Gli impegni del giuramento hanno sia la solennità delle decisioni fermamente abbracciate per tutta la vita che l’afflato spirituale di chi sa di mettersi al servizio di ideali più alti. Non a caso uno degli inviti rivolto da Badshah Khan ai suoi seguaci ricorda il sogno avuto da Francesco d’Assisi per “riparare la Chiesa in rovina”, quella di San Damiano e quella di Cristo: “O pashtun, la tua casa è andata in rovina. Levati e ricostruiscila e ricorda a quale stirpe appartieni!”.
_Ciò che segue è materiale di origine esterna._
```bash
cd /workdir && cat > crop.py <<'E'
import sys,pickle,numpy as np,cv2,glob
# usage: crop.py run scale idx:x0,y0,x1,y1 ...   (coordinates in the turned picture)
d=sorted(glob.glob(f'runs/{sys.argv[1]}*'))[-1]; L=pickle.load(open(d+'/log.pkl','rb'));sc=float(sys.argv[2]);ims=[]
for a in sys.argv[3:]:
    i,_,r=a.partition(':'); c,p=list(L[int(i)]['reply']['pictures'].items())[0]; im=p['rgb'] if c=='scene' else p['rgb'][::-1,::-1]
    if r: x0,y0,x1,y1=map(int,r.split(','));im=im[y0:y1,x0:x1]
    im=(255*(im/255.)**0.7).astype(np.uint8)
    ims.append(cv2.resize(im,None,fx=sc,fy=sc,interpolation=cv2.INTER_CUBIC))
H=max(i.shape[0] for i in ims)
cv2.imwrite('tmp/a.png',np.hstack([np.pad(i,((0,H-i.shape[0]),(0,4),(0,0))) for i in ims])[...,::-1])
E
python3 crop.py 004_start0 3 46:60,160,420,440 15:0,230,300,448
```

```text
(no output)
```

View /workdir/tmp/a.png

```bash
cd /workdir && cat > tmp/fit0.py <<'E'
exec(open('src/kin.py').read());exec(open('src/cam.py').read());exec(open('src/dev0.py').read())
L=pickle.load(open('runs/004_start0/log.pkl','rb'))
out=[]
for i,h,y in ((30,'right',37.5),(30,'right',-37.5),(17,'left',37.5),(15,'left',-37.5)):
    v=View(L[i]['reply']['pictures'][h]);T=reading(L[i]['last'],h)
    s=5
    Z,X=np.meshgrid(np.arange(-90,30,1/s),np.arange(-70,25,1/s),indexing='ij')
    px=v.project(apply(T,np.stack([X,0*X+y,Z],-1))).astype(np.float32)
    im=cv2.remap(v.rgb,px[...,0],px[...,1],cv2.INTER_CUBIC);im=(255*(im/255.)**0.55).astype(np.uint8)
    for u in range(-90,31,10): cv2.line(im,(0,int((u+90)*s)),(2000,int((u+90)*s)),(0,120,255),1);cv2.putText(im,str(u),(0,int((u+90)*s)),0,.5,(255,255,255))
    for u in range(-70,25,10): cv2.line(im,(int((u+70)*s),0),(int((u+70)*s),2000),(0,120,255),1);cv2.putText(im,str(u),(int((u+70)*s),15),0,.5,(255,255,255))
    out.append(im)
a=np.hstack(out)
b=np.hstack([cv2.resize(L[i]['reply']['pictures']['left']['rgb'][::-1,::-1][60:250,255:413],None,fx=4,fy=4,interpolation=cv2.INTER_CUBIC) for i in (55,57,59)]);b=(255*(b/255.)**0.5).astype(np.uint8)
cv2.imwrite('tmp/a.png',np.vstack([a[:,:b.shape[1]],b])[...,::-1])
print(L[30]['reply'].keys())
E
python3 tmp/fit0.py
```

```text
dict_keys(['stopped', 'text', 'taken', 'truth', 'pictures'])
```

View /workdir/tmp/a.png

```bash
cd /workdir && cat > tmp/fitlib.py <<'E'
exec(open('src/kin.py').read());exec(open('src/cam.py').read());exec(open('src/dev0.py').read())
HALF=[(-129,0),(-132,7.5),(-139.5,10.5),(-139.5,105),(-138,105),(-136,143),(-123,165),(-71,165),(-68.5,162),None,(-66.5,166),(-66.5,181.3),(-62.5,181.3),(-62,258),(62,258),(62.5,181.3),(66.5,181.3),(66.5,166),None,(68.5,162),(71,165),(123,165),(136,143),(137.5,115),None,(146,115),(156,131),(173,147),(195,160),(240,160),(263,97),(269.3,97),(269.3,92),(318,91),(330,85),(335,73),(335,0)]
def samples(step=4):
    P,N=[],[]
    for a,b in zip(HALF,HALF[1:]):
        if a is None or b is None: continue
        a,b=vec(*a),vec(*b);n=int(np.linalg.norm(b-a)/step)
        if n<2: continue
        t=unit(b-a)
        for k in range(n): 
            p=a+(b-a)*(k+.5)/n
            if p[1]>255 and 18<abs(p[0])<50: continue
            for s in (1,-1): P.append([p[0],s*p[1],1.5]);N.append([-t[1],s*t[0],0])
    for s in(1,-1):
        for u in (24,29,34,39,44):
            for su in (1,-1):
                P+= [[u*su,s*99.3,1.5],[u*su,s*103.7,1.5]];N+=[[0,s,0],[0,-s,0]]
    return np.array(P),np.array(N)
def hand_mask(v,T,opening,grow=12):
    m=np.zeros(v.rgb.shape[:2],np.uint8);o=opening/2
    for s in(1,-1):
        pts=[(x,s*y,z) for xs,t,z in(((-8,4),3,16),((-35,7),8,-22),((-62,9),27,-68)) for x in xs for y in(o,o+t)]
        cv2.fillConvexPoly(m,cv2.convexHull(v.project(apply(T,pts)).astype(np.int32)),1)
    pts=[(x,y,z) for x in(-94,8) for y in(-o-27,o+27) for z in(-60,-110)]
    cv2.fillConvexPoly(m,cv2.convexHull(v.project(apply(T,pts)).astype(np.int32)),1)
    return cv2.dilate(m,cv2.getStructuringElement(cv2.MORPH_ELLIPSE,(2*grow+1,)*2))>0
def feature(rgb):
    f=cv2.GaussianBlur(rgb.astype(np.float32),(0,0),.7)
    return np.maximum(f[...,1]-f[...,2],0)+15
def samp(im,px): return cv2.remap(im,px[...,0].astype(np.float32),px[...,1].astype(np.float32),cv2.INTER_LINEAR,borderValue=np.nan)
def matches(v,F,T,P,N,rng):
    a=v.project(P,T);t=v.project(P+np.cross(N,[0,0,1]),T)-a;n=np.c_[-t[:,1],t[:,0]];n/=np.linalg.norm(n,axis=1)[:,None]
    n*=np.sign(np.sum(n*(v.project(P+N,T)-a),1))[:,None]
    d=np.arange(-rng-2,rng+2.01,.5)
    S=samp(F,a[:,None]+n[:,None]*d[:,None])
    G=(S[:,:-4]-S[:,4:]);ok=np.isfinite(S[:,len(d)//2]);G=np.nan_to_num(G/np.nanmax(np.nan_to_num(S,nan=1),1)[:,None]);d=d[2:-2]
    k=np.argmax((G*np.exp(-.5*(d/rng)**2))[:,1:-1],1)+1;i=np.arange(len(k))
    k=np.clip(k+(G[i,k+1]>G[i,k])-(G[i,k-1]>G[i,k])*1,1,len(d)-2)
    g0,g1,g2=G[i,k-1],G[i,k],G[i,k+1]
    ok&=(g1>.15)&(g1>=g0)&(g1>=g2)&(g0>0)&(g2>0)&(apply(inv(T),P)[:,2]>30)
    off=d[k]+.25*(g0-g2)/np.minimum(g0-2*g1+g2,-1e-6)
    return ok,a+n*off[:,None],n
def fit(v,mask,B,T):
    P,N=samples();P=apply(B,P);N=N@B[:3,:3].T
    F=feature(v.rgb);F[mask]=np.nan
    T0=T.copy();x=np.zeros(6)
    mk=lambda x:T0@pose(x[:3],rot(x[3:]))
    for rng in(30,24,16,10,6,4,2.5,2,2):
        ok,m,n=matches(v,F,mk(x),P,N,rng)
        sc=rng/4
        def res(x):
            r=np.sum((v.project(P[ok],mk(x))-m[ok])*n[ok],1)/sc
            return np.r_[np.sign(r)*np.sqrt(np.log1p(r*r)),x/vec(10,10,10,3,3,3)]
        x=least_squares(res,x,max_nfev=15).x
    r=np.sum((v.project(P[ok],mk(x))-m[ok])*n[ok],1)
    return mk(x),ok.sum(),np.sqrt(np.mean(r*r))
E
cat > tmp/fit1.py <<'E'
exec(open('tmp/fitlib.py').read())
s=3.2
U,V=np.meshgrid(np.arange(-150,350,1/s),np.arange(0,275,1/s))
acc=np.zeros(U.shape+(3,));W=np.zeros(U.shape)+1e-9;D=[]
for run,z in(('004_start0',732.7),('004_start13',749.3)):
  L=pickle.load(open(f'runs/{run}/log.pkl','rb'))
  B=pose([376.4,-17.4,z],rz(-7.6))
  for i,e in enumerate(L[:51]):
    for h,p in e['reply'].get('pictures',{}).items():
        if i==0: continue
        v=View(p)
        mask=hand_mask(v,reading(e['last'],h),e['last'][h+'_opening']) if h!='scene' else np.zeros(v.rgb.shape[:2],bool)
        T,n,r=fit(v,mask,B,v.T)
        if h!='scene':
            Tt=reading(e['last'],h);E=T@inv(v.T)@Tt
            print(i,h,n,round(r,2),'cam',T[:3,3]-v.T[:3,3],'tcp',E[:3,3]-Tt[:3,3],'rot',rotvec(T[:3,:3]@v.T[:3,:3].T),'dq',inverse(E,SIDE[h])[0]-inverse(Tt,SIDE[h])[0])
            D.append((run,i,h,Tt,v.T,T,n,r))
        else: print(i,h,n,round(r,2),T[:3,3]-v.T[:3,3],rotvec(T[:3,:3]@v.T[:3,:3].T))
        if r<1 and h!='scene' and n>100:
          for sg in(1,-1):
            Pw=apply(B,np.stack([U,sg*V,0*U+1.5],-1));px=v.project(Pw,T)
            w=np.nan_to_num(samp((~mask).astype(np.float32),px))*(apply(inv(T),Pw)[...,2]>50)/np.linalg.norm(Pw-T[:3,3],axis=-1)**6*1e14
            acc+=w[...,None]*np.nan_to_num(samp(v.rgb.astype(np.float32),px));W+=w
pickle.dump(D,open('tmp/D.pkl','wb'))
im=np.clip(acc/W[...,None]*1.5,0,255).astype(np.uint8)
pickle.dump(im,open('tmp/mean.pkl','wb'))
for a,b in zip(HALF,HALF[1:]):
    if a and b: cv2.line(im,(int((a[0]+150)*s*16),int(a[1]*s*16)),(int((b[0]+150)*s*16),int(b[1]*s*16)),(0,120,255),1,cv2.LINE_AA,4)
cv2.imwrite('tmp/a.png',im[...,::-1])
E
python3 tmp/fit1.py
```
Astenersi dalla violenza e dalla vendetta è impresa ardua per chiunque, ma in modo particolare per chi è nato e cresciuto in una cultura che considera normale abbinare il coraggio e la fierezza alla forza fisica. Ma d’altro canto, se quella stessa cultura considera sacro e inviolabile il giuramento, ecco che impegnarsi a servire l’umanità nel nome di Dio, a rifiutare l’antisocialità e la creazione di nemici diventa uno strumento potente per perseguire il bene comune. E questo in nome della propria fede islamica: “Ho un solo metro di misura, ed è la misura del proprio abbandonarsi a Dio … Non c’è niente di sorprendente nel fatto che un musulmano o un pashtun come me aderisca alla fede della nonviolenza … Musulmano è chi non ferisce mai nessuno, né con parole né con azioni, e lavora invece per il benessere e la felicità delle creature di Dio”.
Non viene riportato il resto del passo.